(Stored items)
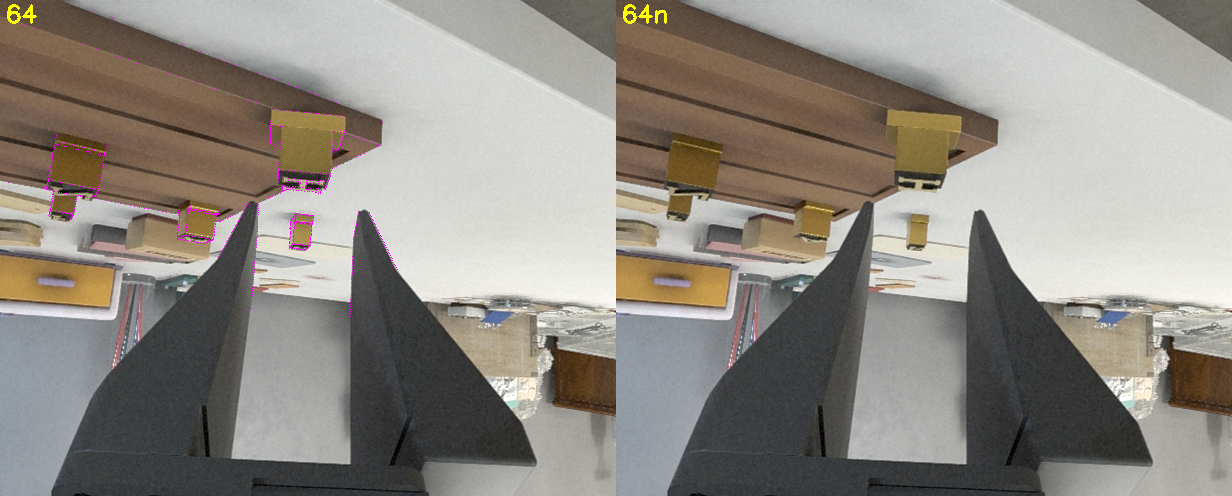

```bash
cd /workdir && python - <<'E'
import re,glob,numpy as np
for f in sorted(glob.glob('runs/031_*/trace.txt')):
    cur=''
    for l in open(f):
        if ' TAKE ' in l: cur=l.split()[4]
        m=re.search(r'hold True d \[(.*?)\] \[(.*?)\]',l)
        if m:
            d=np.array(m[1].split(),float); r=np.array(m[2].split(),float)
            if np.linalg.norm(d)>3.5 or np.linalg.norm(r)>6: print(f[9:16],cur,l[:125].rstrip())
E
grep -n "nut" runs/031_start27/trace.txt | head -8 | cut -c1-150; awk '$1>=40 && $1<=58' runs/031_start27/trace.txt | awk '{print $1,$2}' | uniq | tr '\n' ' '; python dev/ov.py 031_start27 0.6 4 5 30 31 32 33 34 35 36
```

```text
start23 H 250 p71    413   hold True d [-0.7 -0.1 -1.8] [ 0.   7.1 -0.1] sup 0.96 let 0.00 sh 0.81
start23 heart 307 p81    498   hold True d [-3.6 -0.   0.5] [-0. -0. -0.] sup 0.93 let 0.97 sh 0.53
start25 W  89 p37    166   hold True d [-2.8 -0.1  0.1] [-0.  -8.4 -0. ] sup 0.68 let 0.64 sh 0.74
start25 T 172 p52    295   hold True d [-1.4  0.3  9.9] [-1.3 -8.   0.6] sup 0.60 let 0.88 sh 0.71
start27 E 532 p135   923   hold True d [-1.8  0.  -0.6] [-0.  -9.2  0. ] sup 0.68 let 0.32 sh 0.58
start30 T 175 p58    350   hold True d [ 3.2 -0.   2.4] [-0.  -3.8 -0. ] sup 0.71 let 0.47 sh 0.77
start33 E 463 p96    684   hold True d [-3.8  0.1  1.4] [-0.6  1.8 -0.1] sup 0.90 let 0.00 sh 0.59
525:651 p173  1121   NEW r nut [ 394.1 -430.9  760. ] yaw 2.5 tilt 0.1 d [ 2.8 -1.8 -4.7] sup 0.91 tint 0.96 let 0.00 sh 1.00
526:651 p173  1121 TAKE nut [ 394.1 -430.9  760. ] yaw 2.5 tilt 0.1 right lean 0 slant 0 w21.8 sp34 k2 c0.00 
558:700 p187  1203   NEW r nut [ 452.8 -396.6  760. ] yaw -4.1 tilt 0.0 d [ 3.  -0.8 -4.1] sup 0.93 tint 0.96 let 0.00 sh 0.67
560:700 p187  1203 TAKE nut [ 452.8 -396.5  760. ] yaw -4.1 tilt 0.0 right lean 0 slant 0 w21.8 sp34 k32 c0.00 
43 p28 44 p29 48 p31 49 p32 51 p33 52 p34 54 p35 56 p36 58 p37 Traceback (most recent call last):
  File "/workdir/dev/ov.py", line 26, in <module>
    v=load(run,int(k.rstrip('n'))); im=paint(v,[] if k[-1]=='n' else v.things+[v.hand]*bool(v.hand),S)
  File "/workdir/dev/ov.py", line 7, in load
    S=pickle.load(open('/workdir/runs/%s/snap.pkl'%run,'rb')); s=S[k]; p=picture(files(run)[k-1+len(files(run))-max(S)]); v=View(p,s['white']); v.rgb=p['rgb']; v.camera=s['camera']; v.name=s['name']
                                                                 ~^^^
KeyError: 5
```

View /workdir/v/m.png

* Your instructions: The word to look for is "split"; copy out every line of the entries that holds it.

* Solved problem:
        if ' TAKE ' in l: cur=l.split()[4]
            d=np.array(m[1].split(),float); r=np.array(m[2].split(),float)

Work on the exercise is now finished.